There seems to have been a whole lot of dirt kicked up about the new PS3 Dual Shock controller, from accusations that Sony copied Nintendo's motion sensing ideology to the fact that its design is basically the same as the previous Dual Shock's... sans force feedback. QJ.net talk about the latter, specifically the importance (or lack thereof) of force feedback.
The difference between a rumble-enabled controller and a non-rumble enabled one is huge. It is the kind of feature that really adds to many different kinds of games - racers, sports, FPS chief among them.
Take Rockstar's new Table Tennis game on the 360 for instance. The force feedback enables people to hit shots with an appropriate amount of spin and power by giving feedback through the controller. Too much vibration and the shot is going to be too hard, lettuing the player know allows for more control than is otherwise possible.
In FPS like BF2 or COD2 or GRAW, the feedback when the character gets shot or when a vehicle gets stuck adds immensely to the experience. Without it, the games are not even clsoe to the same. Anyone who has played BF2 and FELT the rumble of a tank on the next street over knows this full-well...

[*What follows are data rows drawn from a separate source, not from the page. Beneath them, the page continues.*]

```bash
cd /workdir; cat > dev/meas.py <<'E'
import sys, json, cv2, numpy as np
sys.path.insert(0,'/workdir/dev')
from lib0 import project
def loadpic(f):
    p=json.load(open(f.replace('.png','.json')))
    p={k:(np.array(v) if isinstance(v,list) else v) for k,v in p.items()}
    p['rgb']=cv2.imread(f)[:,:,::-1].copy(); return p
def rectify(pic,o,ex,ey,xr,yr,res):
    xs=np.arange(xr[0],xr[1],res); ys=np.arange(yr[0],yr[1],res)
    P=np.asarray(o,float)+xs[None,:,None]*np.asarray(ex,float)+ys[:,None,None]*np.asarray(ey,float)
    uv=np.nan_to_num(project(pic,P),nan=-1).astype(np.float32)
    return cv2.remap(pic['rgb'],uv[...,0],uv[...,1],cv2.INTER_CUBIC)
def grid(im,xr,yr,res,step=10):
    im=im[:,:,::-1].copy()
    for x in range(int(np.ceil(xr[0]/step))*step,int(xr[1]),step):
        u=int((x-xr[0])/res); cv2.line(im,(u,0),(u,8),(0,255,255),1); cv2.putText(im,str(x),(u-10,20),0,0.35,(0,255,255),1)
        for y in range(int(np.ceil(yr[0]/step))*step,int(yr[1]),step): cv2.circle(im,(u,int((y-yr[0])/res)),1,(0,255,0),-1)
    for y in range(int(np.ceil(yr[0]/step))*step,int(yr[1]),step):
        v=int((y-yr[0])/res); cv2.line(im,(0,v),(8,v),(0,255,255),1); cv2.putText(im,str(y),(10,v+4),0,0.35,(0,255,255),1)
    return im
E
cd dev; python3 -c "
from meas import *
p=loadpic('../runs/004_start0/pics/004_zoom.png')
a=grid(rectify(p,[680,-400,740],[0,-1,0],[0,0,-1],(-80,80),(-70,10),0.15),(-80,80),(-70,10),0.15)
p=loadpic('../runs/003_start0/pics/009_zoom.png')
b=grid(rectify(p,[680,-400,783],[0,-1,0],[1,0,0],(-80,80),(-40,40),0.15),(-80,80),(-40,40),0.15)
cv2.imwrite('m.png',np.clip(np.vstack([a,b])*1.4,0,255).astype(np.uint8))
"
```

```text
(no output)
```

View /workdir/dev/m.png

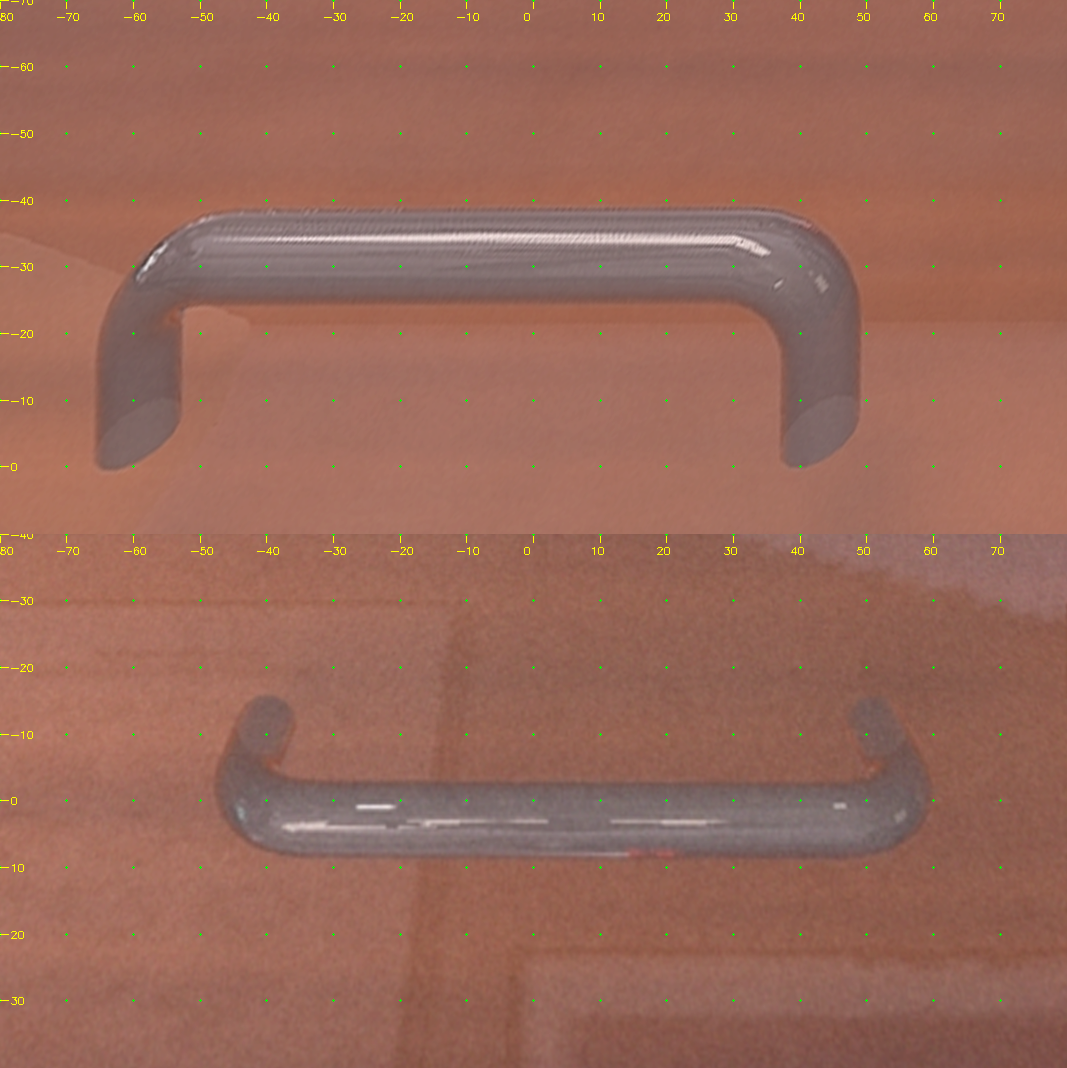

Sony can say whatever the hell they want right now, but by Christmas 2007 there WILL certainly be a force-feedback PS3 controller - the games would suffer too much without it.
The reason they are not puting it is because they will get sued by immerson. How would it interfere, Nintendo has both vibration and an even better motion controller that can also do depth. That is why the wii needs a motion bar under the TV. MS settled the problem with immersion and bought part of the company which is why the xbox 360 supports vibration and force feedback.
They need to ship the PS3 with the same old PS1 controller like they planned on doing, and selling the new sensor controller seperate. I dont think many games will implement the motion sensor, and the ones that do will get old after a while.
Wii can pull it off because of the shape of their controller, its more ergonomic, you cant hold the PS3 controller like a sword, it will just feel awkward I can already tell.
Between vibration and force feedback, thought they were the same.
When I first heard there wouldnt be any rumble it didnt really bother me, but the more comments I read the more I think it does kinda suck. Yeah, Sony slipped up on that one but Im sure Logitech and the likes will release PS3 controllers with rumble so its not really that worrying, is it?